Discussions about the cost of a three-bedroom semi were up 5 per cent on last
year, while smug anecdotes about how little couples paid for their own home a
few years back are up a massive 17 per cent.
'My family only paid a pound for this place
and now it's worth a hundred million.'
'Yes, but you are the
Queen, Ma'am.'
In fact it had all started to go wrong way
before that, right back when
Homo sapiens
started
to shelter in caves. The supply of caverns was limited and prices started to
rocket. Neanderthal estate agents would show prospective buyers around, trying
to talk up the cave's best points.
'What about heating;
what's that like?'
'I know it feels a little chilly at the
moment but that's because we're in the middle of an ice age. But it's not a
smoke-free zone or anything, so you'd be able to have a real fire just as soon
as man discovers it.'
'Great! And the current occupier will
definitely move out on completion, will he?'
'What, the sabre-toothed tiger? Um,
definitely, yup, no problem there; just tell him you're the new cave-owner and
he'll be only too happy to move on, I'm sure . . .'
Then primitive hunter-gatherers turned to
agriculture and built the first farmhouses, soon adding a couple of spare rooms
to let out for bed and breakfast. In those days you would work for a week or so
and then you'd have your house. Obviously we've come a long way since then,
except that now we have to work for twenty-five years before we own our homes
outright. The reason that so many first-time buyers are struggling to get into
the game of snakes and property ladders is not so much the price of property,
but the exorbitant profits made by the mortgage companies. Imagine if a
dodgy-looking bloke in a sheepskin coat with two hard men lurking behind him
knocked on your door and offered you a loan.

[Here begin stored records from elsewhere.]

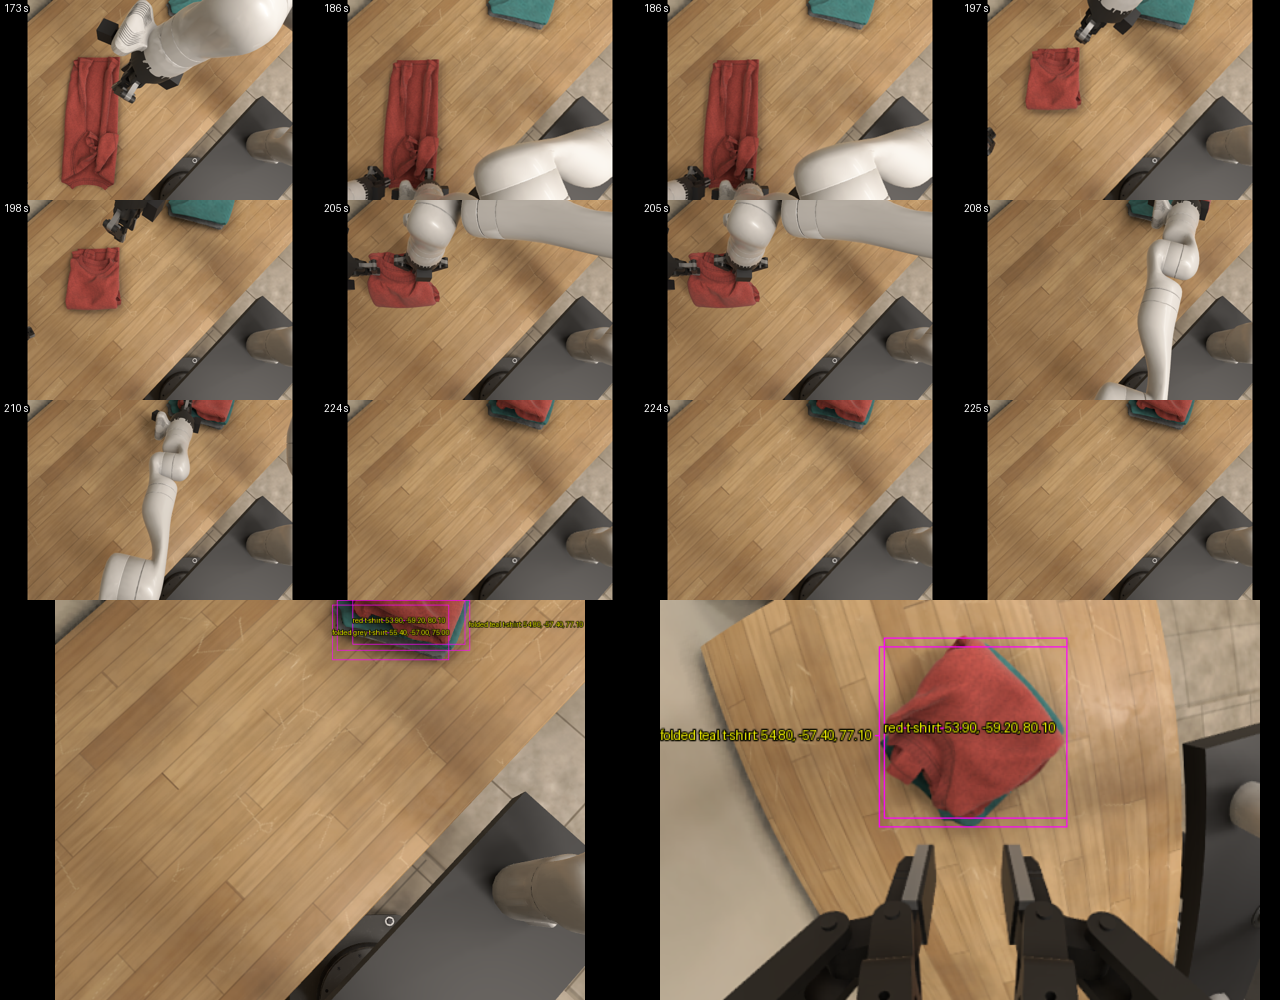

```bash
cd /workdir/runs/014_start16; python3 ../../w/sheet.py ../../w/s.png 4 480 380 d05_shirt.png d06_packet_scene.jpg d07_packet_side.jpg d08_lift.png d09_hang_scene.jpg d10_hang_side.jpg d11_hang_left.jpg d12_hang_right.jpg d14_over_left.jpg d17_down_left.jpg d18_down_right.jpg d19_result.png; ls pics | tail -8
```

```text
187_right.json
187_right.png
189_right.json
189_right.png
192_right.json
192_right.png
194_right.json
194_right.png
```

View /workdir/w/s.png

'I'll lend you a hundred grand. You pay me
back one hundred and seventy grand. But don't forget to pay, because we'd hate
to see you lose your house, wouldn't we, boys?'
'Well, it's a big
profit, but I suppose you have to cover your expenses.'
'Ah yes, the survey fee, that's another five
hundred pounds you owe us.'
'Oh well, I suppose
you've got all your paperwork . . .' 'Good point, that's another grand for our
"arrangement fee".' 'Blimey, well, I suppose you have to think of the
risks . . .' 'Which is why you'll also be taking out my insurance policy - tell
him, Ron . . .'
You'd rightly think they were con men. But
those are exactly the sort of mortgage figures you'd be quoted by the banks and
building societies today. At least when Brazilian bandits drug you and steal
one of your kidneys they don't charge you for the operation.
The spiralling property market is a symptom
of the widening gap between rich and poor. With too many people earning more
than they can possibly spend, they are buying flats to let out or little
weekend cottages in Gloucestershire. Now when it's closing time on Friday night
in the pubs of Kensington, the landlord shouts, 'Come on, haven't you got
second homes to go to?' We have a property crisis because the rich are too
rich. But you can't blame them for wanting to get out of the inner cities at
the weekend. I mean, London can be so ghastly sometimes, what with all those
homeless people on the streets and everything . . .
In-flight entertainment
14
June 2002
It's
no wonder that ITV Digital couldn't get anyone to pay for their various
satellite channels. Not when you can watch live footage from US spy planes for
free. This week it was revealed that for the past six months it's been possible
to watch transmissions from American spy planes with an ordinary satellite
dish. What would normally require a secret video link was being broadcast
unencrypted across the world via a commercial TV satellite, with a live
connection to the internet just in case one or two terrorists had failed to
catch the current US troop movements on their telly.